Globalization Blamed for Amplification of Climate Change Effects - Dispatch Weekly

June 14, 2016 - Reading time: 3 minutes

A new study have blamed globalization for the amplification of the worse effects of climate change thereby proving that it is not just warming of the Earth that is to blame.

The study by researchers at the Potsdam Institute for Climate Impact Research and Columbia University show that there is a link between enhanced connectivity of global network of supply and climate change. According to the study published in the journal Science Advances, globalization causes increase in the production losses and can spread more easily across countries because of the enhanced connectivity.

Lead author of the study Leonie Wenz points out through the study’s findings that there has been a marked change in the structure of the economic system around the world since the beginning of the 21st century. Wenz says that the structure effectively makes it possible for the production losses in one place to cause further losses elsewhere. The study examines the example of local heat-stress-related productivity reductions causing global effects. Across the world, production is interlinked.

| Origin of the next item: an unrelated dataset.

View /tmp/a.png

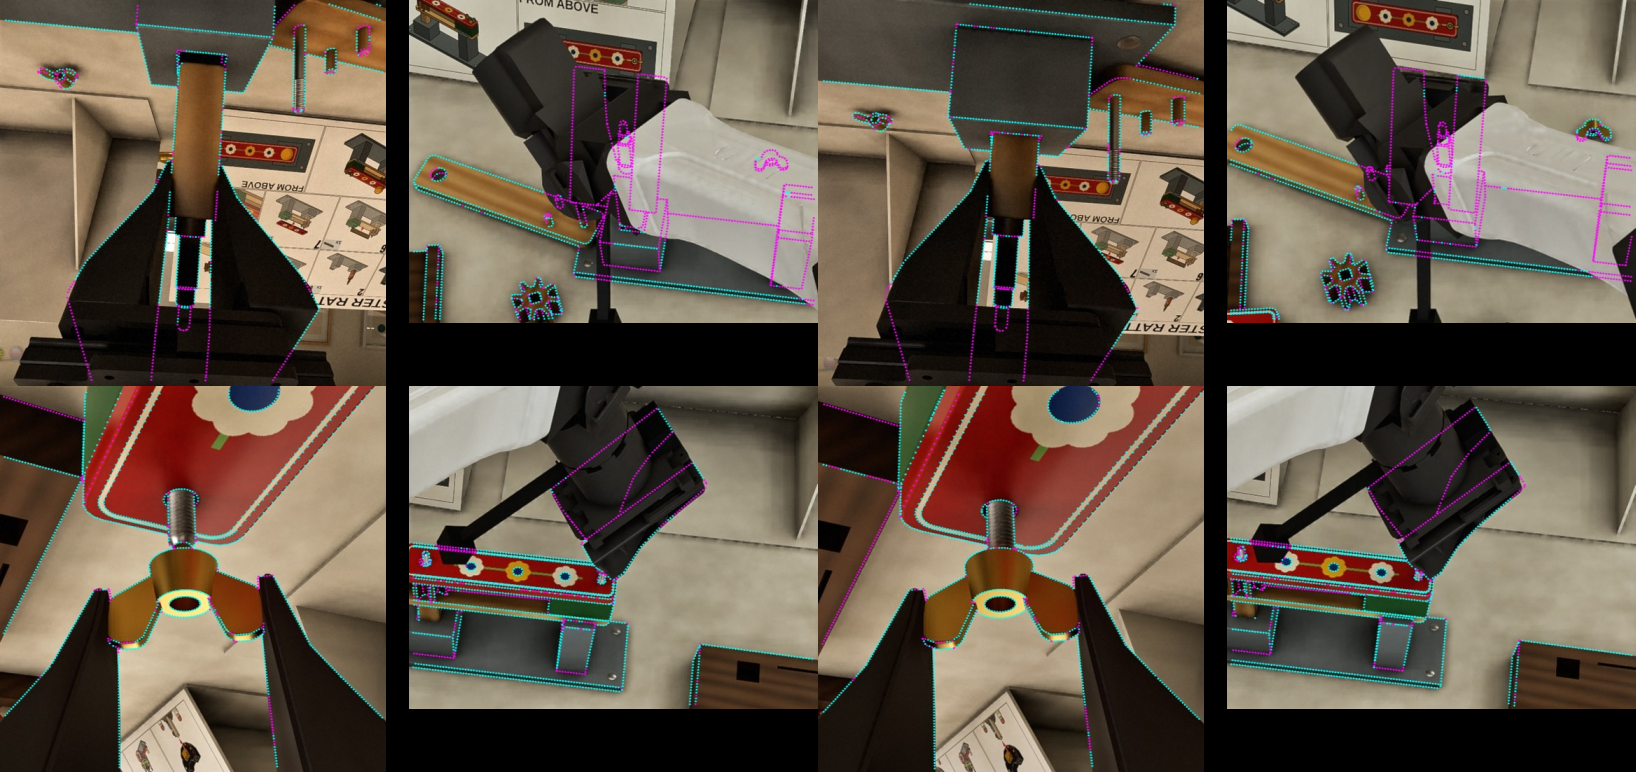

“What is self-evident for us today is really a phenomenon of the last two decades,” Wenz explains.

From Typhoons to Heat-Stress on Workers: Local Events, Global Effects

Typhoon Haiyan in the Philippines destroyed more than half the world’s production of coconut oil which is one of the two most commonly used vegetable fats in food production worldwide. The 2011 flood in Queensland stopped production in the fourth biggest coal exploration site on Earth for weeks, with economic repercussions well beyond Australia. While single major shocks to economic networks like these illustrate how economic activity is globally linked, the researchers focused on the effects of small daily perturbations due to extreme temperatures leading to heat-stress among workers in construction, agriculture and other economic sectors. Previous research shows that increasing temperatures decrease productivity, because, for instance, workers get exhausted more rapidly.

The study covers economic flows between 26 industry sectors from mining and quarrying to textiles and wearing apparel and to post and telecommunications as well as final demand in 186 countries. Combining data on temperature, population and the global economic network from 1991-2011 and based on existing research on temperature effects on workers, the scientists run computer simulations of heat-stress consequences in order to find out more about the network’s vulnerability to the propagation of production losses in each year.

“This is the Basis for Implementing Appropriate Adaptation Measures”

“With unabated climate change, the effects of increasing weather extremes, like most recently seen in Paris, will have severe impacts on natural and societal systems,” says co-author Anders Levermann. “To estimate the costs of future climate change we need to assess global economic impacts of more frequent heat extremes and meteorological impacts, such as floods and tropical storms, and understand their relation to the economic network’s structure. This is the basis for implementing appropriate adaptation measures – in a warming world with more intense weather extremes it is likely that society needs to become more resilient and more flexible.”